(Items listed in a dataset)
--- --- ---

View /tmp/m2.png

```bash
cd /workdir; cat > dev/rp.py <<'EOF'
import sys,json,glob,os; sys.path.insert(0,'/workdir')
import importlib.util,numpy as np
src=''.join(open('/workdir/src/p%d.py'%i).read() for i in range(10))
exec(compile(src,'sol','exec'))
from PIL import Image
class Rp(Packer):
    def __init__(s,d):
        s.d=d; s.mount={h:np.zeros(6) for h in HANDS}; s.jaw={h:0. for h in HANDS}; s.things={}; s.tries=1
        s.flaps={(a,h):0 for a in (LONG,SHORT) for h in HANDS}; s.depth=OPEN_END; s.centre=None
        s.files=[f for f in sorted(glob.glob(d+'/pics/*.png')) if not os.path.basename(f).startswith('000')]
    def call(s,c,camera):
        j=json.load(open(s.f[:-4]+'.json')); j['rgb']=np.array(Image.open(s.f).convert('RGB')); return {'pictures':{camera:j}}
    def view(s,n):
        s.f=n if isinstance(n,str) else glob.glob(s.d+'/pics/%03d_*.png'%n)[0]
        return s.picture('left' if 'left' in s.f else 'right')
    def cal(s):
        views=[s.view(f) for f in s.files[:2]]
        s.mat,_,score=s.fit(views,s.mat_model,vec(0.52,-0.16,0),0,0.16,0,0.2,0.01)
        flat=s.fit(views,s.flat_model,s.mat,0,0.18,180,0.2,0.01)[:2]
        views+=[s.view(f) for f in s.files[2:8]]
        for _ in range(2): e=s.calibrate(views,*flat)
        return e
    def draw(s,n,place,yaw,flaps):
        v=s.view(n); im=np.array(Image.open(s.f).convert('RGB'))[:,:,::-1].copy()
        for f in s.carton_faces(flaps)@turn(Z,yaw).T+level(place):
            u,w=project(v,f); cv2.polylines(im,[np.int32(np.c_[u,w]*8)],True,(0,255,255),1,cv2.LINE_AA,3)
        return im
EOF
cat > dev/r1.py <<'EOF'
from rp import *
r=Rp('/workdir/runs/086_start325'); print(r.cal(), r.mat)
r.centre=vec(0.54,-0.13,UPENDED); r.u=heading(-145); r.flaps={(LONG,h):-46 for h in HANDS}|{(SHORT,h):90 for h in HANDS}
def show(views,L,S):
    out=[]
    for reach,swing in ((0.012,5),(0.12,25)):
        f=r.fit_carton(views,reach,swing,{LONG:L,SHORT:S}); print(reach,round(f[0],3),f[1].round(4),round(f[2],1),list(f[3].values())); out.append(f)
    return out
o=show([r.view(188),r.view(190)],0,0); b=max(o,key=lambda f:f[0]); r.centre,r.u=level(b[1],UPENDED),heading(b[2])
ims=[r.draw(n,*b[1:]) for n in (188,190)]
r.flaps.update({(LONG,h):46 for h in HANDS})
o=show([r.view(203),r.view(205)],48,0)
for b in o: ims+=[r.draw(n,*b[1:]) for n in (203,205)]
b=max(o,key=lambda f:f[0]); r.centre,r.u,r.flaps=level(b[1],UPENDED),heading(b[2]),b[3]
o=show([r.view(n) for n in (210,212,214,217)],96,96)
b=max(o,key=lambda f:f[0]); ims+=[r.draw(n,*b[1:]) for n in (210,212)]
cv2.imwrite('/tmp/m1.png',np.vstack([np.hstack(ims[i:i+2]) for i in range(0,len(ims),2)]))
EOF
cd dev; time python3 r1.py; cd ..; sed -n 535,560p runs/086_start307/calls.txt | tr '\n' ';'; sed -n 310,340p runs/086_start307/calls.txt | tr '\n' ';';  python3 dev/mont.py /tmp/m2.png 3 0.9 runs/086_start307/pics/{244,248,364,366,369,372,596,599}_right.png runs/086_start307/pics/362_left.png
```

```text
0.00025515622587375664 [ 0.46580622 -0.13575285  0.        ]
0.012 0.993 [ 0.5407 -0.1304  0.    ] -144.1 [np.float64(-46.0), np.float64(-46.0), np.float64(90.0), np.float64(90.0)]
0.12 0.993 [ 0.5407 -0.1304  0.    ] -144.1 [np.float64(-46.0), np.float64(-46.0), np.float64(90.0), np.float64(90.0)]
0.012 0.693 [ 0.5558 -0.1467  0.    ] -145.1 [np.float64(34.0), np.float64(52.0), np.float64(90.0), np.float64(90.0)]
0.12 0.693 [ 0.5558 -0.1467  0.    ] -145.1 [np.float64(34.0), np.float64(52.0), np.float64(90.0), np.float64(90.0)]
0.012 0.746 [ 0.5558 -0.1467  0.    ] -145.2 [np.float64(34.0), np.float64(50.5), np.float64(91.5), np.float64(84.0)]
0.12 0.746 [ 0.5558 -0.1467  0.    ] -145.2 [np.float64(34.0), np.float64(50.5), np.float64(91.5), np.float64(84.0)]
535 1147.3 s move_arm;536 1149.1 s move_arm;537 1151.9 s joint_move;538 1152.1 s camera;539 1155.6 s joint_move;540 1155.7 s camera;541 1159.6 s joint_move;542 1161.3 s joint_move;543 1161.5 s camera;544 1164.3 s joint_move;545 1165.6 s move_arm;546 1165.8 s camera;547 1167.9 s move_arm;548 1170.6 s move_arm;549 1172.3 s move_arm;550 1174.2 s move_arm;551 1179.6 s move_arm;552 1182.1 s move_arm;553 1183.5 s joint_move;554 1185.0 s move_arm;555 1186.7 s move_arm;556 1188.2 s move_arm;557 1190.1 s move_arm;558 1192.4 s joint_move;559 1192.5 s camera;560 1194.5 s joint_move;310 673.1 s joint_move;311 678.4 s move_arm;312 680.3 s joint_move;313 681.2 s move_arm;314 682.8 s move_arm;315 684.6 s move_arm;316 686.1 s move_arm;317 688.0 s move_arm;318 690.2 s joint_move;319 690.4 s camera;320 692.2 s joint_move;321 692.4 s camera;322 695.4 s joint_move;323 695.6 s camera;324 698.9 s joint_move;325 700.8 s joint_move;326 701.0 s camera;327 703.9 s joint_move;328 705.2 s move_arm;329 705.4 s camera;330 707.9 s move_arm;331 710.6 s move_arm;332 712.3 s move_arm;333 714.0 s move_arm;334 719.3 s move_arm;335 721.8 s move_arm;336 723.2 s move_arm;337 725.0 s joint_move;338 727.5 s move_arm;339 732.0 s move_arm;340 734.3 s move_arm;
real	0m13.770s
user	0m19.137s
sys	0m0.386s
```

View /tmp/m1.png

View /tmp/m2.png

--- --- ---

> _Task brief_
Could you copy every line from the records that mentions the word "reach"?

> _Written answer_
    for reach,swing in ((0.012,5),(0.12,25)):
        f=r.fit_carton(views,reach,swing,{LONG:L,SHORT:S}); print(reach,round(f[0],3),f[1].round(4),round(f[2],1),list(f[3].values())); out.append(f)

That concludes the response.